Archive for March 2008

The Fed Reserve Bank gets taken to the Bank OR…….Maybe Not.

Did someone forget that the Federal Reserve Bankers are just bankers and not Investment bankers.  Actually they may be investment bankers but they are not very good ones. Either way,  where is the public’s( ie taxpayer money) investment banker. Why is this deal any good for anyone but JP Morgan. The Fed has zero upside, carries all the major risk and JP Morgan has all the upside. This deal makes no sense. Heck, a full bailout would have been much better -at least there would be some upside. There is one possibility and that would make the Fed look really smart- IS  JP Morgan using the Fed or is the Fed using JP Morgan. ……? This deal has at the very least brought Bear some time and who knows what type of better buyers at better prices could emerge… I dont think we have actually seen the end of Bear Sterns and clearly at over $4 a share neither does that market ( but clearly “the market” is not that accurate given the $30 Friday stock price ) Time will tell as to who looks like the genius. Right now it is Dimon. It may end up being Bernake.

Bear Sterns Buyout : $2 a share IN STOCK.

No cash transaction…See our blog commentary below….

Spare the Rod: Spoil the Child-

The Child in this case being the banking business/hedge fund business  ( there is so much overlap between the two that it is essentially the same set of risks- especially if you are Bear Sterns.) If only the market would have allowed Long-Term Capital Management to fail.  The market would have swallowed and learned…..It is ironic,  given that Bear Sterns did in fact decline to participate in that bailout ; it was the only major bank who actually did not spare the rod……. If only the other major banks had declined as well- We  would be in nowhere of a mess we are in today and Bear Sterns would be worth more then 2 dollars a share… Historically, in all areas, financial and politics, sports and everyday life-  this is a typical scenerio ; ignore and bailout small problems which in turn create much bigger problems….. I think we can almost all wish today that in fact LTM should have been allowed to fail…..

S & P Saves the Day.

S & P reports of an end to financial writedown drive market up.  SO let me get this straight- the same S and P that could not tell the difference between junk and AAA is now being relied on to drive the market. go figure.

Man Vs Machine….

What is a major cause of this economic crunch we are in…. I think a root cause is the technology  our banks  have created and use to make them more financially sophisticated and to “improve” the way they  do business.

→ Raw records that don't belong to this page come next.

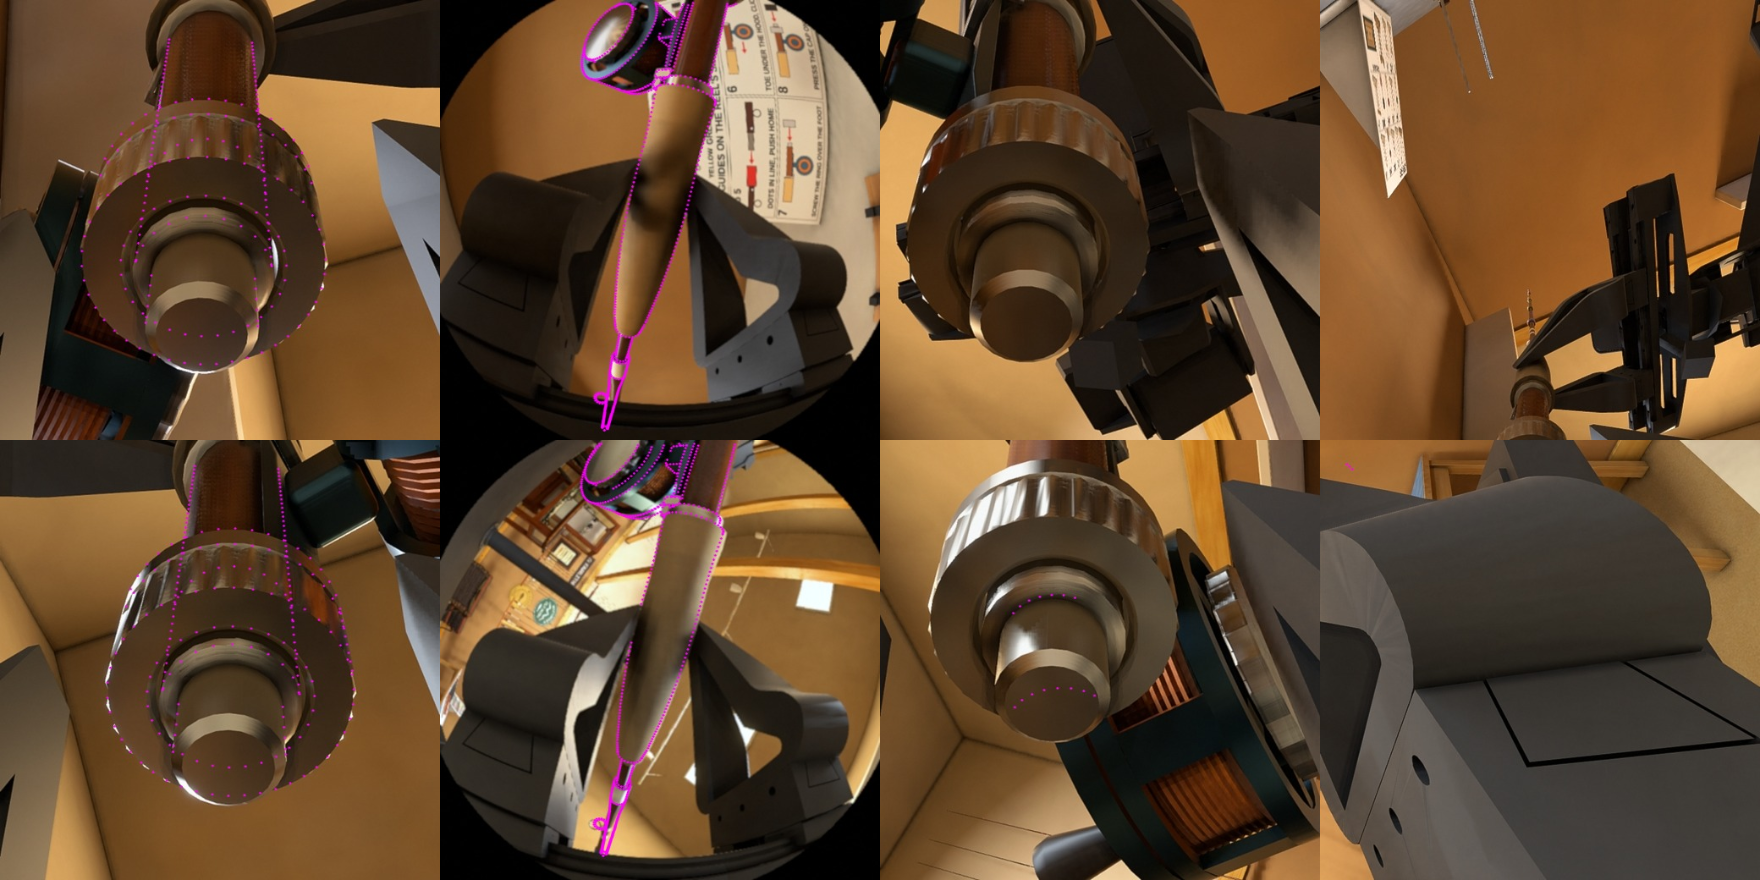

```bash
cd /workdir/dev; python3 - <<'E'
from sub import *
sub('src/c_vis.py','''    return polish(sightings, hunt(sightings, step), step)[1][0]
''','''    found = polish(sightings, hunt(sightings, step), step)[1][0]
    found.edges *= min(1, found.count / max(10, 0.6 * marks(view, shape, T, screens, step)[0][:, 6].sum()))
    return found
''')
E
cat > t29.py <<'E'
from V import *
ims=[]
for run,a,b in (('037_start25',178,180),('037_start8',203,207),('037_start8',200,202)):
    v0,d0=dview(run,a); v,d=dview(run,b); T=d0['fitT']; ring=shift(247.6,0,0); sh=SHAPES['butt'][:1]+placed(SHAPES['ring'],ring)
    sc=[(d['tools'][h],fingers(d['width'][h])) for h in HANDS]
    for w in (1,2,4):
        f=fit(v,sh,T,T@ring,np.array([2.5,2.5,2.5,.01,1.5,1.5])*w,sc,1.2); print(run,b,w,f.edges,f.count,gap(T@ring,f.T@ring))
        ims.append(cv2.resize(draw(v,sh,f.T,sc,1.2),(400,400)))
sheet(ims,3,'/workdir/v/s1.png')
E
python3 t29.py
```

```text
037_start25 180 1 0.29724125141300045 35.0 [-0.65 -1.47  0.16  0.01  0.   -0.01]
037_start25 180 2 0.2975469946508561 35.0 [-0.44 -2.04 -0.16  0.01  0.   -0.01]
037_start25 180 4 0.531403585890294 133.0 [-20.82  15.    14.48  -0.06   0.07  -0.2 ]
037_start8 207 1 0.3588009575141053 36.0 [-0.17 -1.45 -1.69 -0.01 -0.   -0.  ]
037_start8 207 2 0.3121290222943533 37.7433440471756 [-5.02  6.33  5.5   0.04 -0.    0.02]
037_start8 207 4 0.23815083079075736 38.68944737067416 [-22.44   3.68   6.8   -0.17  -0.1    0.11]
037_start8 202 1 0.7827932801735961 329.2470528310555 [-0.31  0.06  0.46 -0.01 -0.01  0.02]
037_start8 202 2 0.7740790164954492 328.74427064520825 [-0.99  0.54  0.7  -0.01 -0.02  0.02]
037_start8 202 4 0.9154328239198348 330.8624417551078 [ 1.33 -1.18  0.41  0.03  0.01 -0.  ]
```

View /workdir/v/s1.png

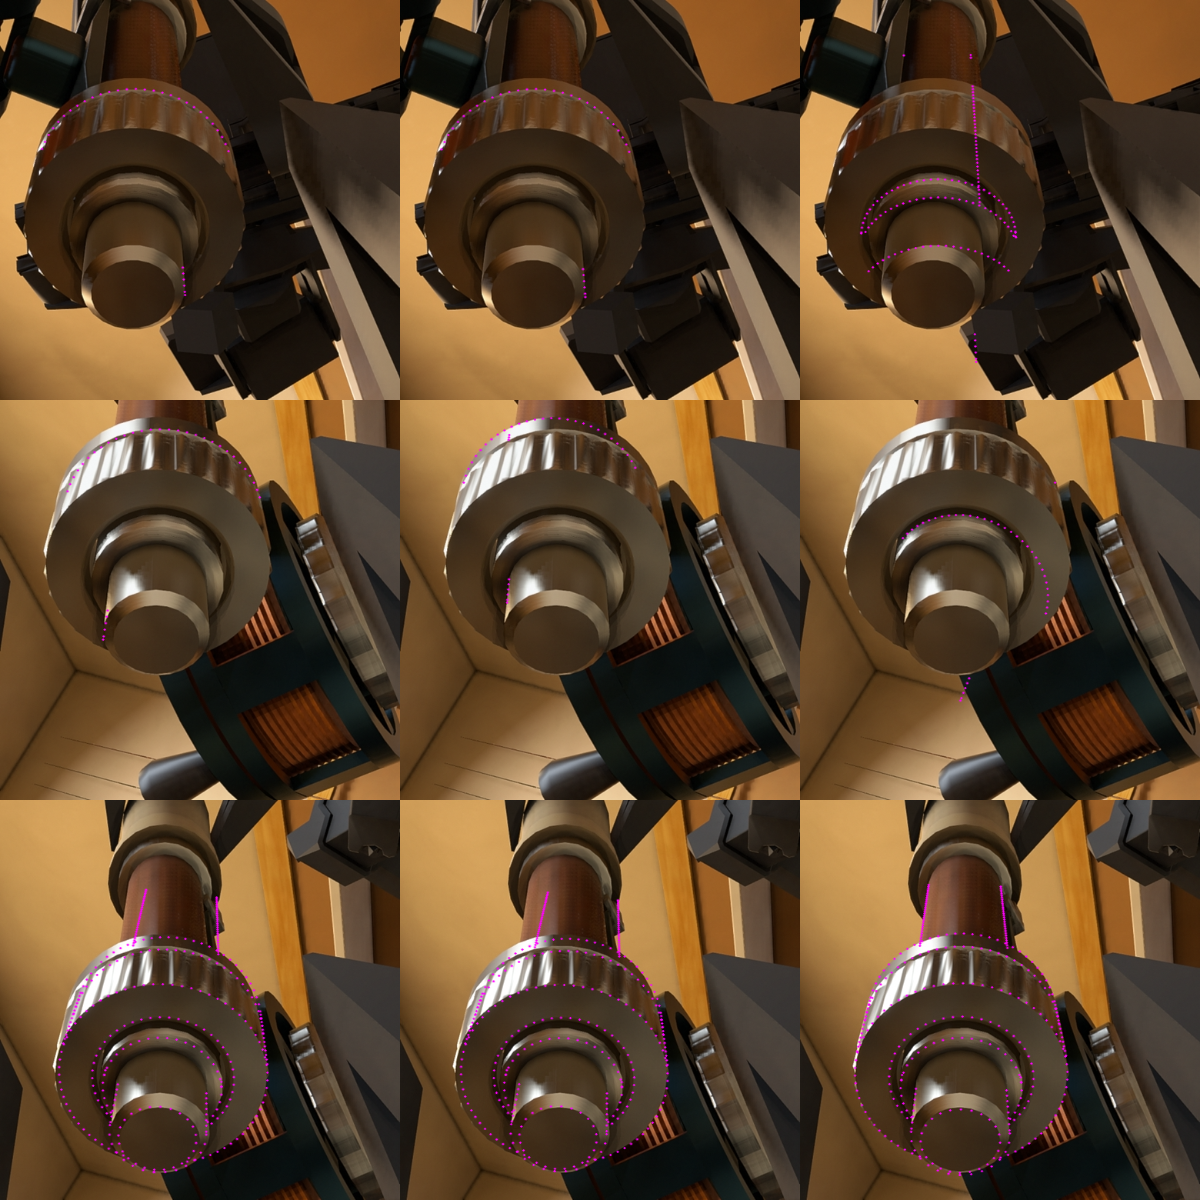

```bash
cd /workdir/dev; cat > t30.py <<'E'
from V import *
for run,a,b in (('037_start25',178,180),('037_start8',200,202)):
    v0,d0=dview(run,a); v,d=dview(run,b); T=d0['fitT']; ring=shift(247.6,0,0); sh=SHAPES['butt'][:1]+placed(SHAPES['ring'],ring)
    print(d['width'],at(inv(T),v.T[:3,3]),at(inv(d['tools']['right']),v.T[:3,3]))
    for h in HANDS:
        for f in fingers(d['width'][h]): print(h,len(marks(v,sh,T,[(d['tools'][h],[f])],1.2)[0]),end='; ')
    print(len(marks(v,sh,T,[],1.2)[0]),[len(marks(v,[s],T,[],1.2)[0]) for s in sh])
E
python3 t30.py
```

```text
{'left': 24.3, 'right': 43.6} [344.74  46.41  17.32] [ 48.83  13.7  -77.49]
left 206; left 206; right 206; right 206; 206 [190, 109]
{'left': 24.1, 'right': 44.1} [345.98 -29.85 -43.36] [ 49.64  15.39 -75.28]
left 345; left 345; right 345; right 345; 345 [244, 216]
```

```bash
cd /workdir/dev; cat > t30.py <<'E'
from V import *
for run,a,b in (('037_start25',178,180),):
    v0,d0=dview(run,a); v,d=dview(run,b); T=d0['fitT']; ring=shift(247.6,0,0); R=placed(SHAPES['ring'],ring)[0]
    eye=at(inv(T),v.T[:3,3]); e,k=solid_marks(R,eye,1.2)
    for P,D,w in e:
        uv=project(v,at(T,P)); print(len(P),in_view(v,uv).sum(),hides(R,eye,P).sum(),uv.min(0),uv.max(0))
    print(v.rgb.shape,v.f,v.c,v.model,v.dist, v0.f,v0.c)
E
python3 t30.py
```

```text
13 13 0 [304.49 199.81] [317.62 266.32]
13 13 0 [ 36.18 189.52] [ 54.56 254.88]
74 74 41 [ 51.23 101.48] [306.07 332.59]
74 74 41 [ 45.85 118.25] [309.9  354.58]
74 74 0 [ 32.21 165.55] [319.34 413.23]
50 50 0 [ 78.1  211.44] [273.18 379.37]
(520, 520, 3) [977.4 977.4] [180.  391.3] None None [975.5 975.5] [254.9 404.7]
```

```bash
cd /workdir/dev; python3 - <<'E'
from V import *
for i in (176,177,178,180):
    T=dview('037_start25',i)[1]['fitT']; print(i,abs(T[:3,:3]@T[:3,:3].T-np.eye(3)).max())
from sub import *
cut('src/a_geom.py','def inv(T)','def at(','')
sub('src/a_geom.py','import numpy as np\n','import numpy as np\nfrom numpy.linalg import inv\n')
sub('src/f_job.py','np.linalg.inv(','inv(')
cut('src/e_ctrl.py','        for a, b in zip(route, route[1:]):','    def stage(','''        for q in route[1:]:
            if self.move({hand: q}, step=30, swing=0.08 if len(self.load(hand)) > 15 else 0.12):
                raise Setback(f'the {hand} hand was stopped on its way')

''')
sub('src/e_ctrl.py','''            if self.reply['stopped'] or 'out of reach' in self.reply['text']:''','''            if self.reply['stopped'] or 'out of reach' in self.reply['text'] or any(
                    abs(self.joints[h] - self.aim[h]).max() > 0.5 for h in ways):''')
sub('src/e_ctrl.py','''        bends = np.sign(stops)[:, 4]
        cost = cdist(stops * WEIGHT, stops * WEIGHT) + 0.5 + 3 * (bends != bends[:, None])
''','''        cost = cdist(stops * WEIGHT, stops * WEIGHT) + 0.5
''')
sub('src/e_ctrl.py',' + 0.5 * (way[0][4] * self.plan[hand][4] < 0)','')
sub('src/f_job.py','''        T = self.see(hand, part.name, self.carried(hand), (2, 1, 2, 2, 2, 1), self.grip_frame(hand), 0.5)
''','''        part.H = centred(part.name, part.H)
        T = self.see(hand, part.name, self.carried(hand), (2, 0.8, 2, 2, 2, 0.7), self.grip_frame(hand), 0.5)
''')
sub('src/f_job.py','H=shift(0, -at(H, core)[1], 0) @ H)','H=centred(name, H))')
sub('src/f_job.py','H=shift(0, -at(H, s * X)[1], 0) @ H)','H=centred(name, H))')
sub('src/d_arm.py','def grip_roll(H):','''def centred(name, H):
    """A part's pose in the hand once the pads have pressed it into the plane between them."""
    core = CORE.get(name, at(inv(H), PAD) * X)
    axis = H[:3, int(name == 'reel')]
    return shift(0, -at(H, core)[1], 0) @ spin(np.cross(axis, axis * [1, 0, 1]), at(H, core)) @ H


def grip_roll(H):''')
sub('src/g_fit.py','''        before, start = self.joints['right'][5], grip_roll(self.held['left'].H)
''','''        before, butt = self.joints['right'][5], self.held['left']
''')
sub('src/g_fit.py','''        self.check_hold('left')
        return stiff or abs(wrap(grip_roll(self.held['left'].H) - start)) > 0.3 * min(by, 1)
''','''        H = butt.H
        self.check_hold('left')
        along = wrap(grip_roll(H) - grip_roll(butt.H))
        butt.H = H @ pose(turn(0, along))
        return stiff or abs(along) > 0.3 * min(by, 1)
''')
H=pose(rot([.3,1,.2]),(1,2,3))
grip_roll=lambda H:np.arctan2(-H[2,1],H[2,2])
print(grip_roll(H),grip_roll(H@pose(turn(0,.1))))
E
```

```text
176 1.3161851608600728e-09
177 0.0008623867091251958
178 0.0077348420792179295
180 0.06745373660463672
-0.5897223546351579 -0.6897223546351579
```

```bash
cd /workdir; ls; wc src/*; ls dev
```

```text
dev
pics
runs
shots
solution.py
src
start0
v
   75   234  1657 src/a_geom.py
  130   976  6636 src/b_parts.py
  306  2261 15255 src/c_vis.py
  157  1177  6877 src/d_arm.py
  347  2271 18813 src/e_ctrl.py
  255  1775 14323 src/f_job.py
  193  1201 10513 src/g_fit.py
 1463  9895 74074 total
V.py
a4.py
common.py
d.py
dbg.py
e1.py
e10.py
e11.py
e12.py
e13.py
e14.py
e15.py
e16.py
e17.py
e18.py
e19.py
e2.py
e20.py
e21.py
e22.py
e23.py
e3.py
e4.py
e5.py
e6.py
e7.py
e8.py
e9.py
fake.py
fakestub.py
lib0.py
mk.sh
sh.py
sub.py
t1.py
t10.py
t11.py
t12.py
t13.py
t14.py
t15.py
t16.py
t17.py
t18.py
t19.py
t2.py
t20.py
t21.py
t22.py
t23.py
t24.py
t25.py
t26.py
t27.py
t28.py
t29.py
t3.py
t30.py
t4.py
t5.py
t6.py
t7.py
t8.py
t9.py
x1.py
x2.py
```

We are living in a very crazy economic time brought upon ourselves by the ability to slice and dice any security stuff it into a computer and in theory make money. ITs a big game with big stakes and big risk. ITs also a game where the participants ( banks, hedge funds etc) are so detached from real assets and the tangible touch of feeling that something is just not right  - its the detachment from reality and the attachment to digits on the computer that allowed this big game to go on.  There is no one who can take a quick look at the tracks and say “derailment…….the tracks are not there no one can see the, and then “Poof ” press a button and you just made millions on your position and unloaded a portfolio of mortgages. Nothing tangible . Nothing Real. Nothing Lasting.. ….

The Fed and Risk and Ratings

The Fed is now an investor in the Mortgage Backed Securities market. It allowed the market to run amok, banks make billions and now it is forced to save the market by actually holding securities that are meant for risk investors. The Fed will only hold AAA rated MBS.

What happens when the Moodys wakes up one morning and realizes that AAA rated mortgage securities were in fact based on new information, no longer AAA but AA or less. What happens then ? does the Fed dump them or does it lower the bar. Who knows.  The one thing which strikes me is that we have the Fed , a key government entity , relying on the analysis of a group of private corporations who in the last year have shows us that their ratings do not reflect reality and can change in an instant. The ratings system is broken and its accuracy has now fallen into the category of projections by economists - and we all know how reliable economists are…

Market Still Weak. Google disaster

Ok. I was pretty much wrong in the last week on the general market direction ( I am not too upset since it is the first time in several months that I have been wrong.)  I will not make another prediction on the market but I will say the obvious that it continues to look dreadful and that from a risk prospective it is very similiar to betting that Ralph Nader will be president…. Google, on the other hand makes dreadful look good. The company continues to get slammed and rightfuly so. It can not escape economic reality. I will reiterate that this will trickle down eventually to the PE market and when it does it will be conference ghost towns all over again. Been there. Done That. Will do that again.